There's so much resistance, so much frustration and rage, that it's incomprehensible that the war ever ended. Sinne feels that a mere veil has been laid over the whole conflict, and that the battle, in fact, is still in full swing, which was already the case before the war. The struggle behind the scenes, the invisible blows being dealt, can't be traced back to the war and causes all the more damage. Especially because the enemy remains invisible, and many don't even realize they're still under attack. Sinne does realize it and rightfully wonders why this battle is taking place... and what it's really about.
***
In the night when Sinne makes her journey, she wakes up on Omaria, a place where everything flows together, a mirror of Sinne's longing for a world without the rigid borders of the camp. Colors, lines, forms and her own thoughts and stories all flow together there, freed from the limitations that suffocate her in the camp. Nothing has a fixed form. Everything is in a constant, fluid state of change. It's intense and confusing, but strangely reassuring too. Because it's obviously the case, you can count on it. You're traveling through ever-varying landscapes, and this isn't just about the outer world; the traveler's inner world moves along on this wave. Thoughts and emotions give shape to what you see around you. It's a place where the logic of the waking world dissolves, and where Sinne feels at home in the confusing, albeit liberating, stream of the impossible. Intuitively, she knew she would need a suitable mode of transport here.
Sinne has never been afraid to use her intuition as a compass, while others mainly follow their heads. She has cleared her mind enough to understand that it's important for a vehicle here to adapt to the constant transitions that are so natural to this place. Her vessel has already absorbed the change; in a sense, it is the change. She can hoist the sails, and once they fill, they barely know the difference between up and down, water and air, day and night. It makes no difference to them; nothing needs to be defined for them to still propel forward with precision and carry her to the next surprising moment.
The impressive, beautiful, curved ship carries her ever further, to places she could never reach on her own. She herself gave birth to this vessel, though she could never bring another into being the same way. She's never held any tools for it; like everything in this world, it has sprouted from pure attention, love, and trust. Simply nothing more was needed. She'll never encounter the same ship anywhere else, because like a fingerprint, it's personal and unique. She and the ship are one, connected to each other in this world. It brings her to her freedom, through turbulent waters or across calm seas.

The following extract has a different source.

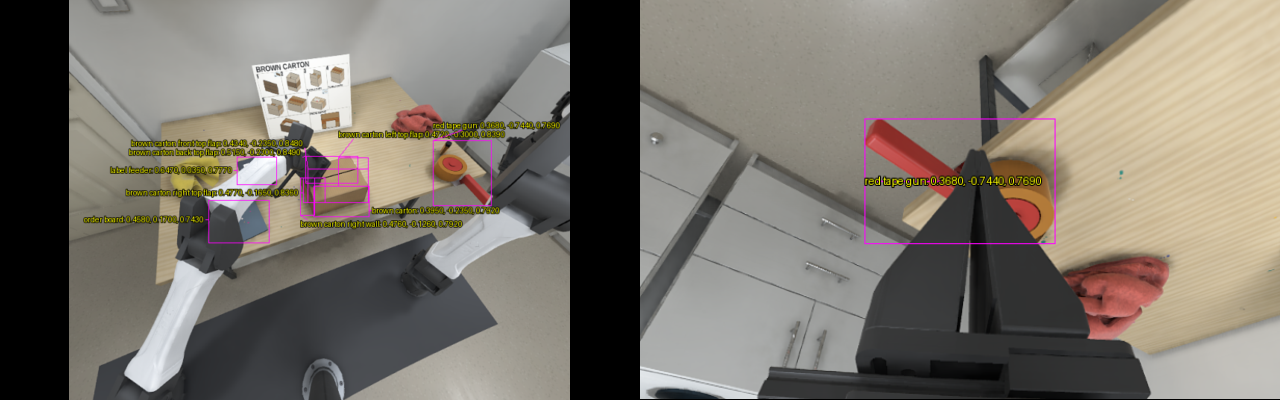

Any seven-year-old boy would scream with delight at the idea that the ship can detach itself from the water and rise up to the cloud deck or even higher. With all the ease in the world, the ship maneuvers by following its captain's thoughts. Sinne has now mastered the tricks and navigates Omaria as if she's merged with everything. Though 'sailing' is no longer the term that aptly expresses the movement she makes with her ship—it's more like continuously elevating, ascending to higher spheres.
***
The opposite is the case in the camp, both during and after the Great War. Devaluation is the word that Sinne feels best captures what she sees as she observes the movements of the people around her. No matter how civilized the original idea here may have been, or how intelligently it was conceived and eloquently expressed, in Sinne's mind it always comes down to the degradation of the greatest good: love with and for one another. People seem only capable of letting it go now, because it’s so difficult to grasp that anyone is still loved after everything they've been through. It's an understandable state of mind, and even Sinne isn't spared from it. The hopeless attitude adopted by many amplifies this despair, which then overwhelms her. The ease with which people shrug their shoulders and dismiss another's affection as mere coincidence or a way to get something done clearly shows how things have been 'devalued'. Again, Sinne feels how perfectly the word fits these circumstances and their surroundings. That she regularly takes flight to Omaria should come as no surprise. Sometimes you have to escape from what can only be described as survival.
***
Sinne has elevated traveling to a true art form. It demands more from you than just the wish to escape. It requires empathy, the ability to dream grandly, and not to be too bound by a sense of reality. It takes humor and a certain lightness; it demands grand gestures and courage. And that certainly doesn't say it all, but it's a beautiful beginning.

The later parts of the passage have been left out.